Chloe was sitting on the floor colouring pictures with our nanny.
A little later on, when Chloe fell asleep and we had our "family quiet time" Matt sat reading to me. Let me repeat. He pulled out a book and READ TO ME. Getting all the words.
And I realized that when people tell me that this time will go quickly and that I will miss this time. Maybe they are right.
I will not miss the lack of sleep.
I am really looking forward to the moment when Chloe goes in her own bed, sleeps through the night and wakes up refreshed.
I am looking forward to the moment when Matt can wake up in the morning and pour his own cereal and watch tv while I sleep in.
But I also know that the moments that happen the rest of the time, Chloe learning new words, Matt reciting the poems he learns at school, both us attempting cartwheels in the front yard, laughing at the silly things we all do ... I will miss those.
Even if the lack of sleep sometimes makes me appreciate them less.
And I'm pretty sure that one day Mike and I won't be so cranky with each other. And we'll stop snapping over the little things.
And I'm confident that one day Matt will be a little calmer and quieter and realize that he does not ALWAYS need to shout to get his point across.
And I know that Chloe will get bigger and not be quite so clingy and I'll be able to close the bathroom door and pee in peace knowing that she will sit still and watch tv for 30 seconds...
I hope.
Because sometimes I feel like my sanity is hanging by a thread over here.

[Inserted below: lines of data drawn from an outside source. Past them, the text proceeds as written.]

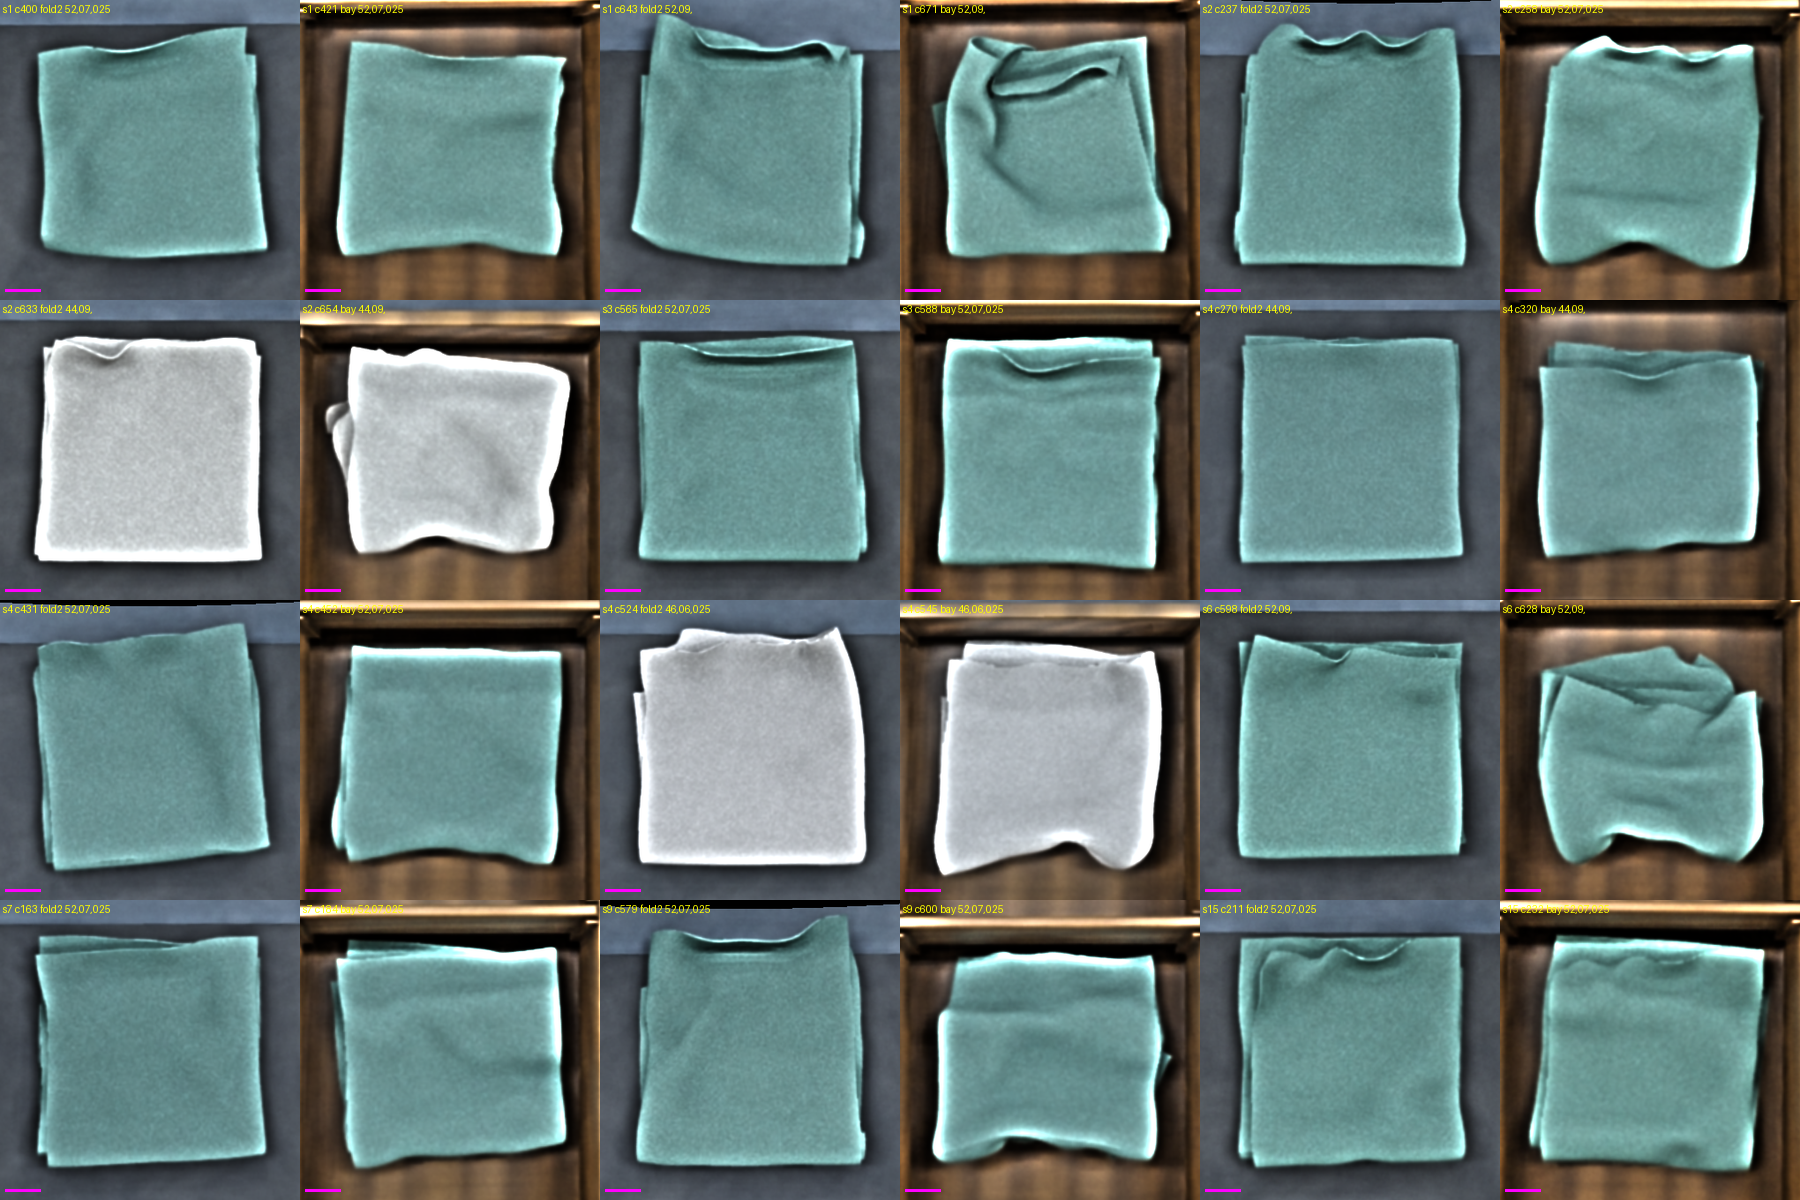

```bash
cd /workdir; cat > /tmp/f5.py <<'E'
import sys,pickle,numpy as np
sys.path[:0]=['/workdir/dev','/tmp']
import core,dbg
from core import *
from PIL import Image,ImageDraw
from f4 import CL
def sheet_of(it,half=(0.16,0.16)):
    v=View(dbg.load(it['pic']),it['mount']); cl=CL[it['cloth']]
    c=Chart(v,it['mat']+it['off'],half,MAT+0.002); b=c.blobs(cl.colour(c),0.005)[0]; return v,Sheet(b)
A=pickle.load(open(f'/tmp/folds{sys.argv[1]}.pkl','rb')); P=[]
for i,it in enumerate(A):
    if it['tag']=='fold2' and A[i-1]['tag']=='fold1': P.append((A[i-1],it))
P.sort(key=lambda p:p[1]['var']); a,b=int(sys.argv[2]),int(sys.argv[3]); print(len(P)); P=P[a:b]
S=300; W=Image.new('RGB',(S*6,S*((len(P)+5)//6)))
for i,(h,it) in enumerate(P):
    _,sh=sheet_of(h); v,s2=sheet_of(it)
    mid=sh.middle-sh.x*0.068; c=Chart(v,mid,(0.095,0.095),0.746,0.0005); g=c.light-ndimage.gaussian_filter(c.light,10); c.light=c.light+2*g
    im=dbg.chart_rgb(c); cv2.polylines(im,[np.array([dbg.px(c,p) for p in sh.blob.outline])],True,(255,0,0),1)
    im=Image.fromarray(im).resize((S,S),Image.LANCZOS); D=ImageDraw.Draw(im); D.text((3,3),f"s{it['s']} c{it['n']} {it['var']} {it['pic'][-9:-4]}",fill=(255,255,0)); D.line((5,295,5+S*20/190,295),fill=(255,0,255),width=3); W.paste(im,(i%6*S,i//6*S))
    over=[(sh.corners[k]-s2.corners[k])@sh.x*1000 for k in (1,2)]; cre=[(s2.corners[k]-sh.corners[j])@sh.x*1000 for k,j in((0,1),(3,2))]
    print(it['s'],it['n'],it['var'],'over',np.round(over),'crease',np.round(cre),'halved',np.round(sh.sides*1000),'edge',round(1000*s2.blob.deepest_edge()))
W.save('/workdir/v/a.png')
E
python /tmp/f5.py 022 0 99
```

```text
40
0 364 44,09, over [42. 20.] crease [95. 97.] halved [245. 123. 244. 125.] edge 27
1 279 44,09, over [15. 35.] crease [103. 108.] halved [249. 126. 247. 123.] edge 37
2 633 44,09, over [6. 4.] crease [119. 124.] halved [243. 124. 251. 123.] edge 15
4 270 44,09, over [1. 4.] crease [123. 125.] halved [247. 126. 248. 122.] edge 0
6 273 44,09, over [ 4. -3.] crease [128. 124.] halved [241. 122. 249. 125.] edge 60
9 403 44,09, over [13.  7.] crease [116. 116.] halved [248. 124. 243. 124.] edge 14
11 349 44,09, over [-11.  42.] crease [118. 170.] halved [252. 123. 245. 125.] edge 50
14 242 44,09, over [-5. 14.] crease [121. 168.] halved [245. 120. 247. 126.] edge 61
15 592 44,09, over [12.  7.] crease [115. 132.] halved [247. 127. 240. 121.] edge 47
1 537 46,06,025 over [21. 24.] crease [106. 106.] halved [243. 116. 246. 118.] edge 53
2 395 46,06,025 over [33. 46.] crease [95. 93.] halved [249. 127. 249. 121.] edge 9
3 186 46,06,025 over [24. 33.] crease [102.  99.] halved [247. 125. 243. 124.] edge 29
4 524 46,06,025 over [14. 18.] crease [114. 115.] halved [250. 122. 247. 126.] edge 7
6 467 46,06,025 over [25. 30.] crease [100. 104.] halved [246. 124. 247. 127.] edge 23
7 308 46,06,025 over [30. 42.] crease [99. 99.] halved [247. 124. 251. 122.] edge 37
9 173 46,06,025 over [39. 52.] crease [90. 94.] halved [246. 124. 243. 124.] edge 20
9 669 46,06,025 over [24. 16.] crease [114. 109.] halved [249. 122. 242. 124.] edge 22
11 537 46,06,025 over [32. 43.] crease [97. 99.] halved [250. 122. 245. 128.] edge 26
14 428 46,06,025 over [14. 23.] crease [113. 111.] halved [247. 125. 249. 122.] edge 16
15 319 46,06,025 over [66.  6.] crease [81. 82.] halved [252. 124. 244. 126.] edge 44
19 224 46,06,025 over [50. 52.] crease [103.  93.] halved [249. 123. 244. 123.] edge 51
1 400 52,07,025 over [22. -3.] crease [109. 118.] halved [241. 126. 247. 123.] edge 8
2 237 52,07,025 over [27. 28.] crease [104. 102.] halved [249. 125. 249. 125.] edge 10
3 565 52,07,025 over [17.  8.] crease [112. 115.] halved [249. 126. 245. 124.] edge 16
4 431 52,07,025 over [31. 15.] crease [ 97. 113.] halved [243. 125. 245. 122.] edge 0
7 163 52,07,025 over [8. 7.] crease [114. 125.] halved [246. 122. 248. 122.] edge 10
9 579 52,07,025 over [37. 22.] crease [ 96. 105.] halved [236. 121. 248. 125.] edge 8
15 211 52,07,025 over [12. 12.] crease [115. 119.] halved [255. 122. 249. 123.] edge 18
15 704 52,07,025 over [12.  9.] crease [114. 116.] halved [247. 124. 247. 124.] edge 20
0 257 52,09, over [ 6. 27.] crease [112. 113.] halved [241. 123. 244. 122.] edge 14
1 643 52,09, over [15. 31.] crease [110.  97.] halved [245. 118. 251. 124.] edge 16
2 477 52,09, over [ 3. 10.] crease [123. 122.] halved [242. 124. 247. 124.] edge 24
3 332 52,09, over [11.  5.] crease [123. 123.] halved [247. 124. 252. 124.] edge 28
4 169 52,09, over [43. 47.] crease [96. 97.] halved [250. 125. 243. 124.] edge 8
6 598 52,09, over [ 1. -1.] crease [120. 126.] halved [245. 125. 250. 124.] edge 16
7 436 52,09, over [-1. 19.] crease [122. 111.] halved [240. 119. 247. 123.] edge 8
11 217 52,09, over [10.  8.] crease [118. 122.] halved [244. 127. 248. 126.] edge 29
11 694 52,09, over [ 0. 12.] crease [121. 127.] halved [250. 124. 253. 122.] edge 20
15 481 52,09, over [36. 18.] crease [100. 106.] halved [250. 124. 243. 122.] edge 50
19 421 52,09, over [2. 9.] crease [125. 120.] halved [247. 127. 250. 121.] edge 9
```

And if I'm being totally honest, I don't really think I'm one of those people who will miss these days. I may look back on them fondly. But miss them? Not so much.
I'm ready to embrace middle school and teenage hood, etc. etc. You know - the days when you get a little bit of sleep.
You do, right????
My Super Kids
2 comments:
I SO know what you mean about sleep AND snapping at one another.
I find my spouse and I lack sleep and snap at each other and we don't even have kids! G*D help me.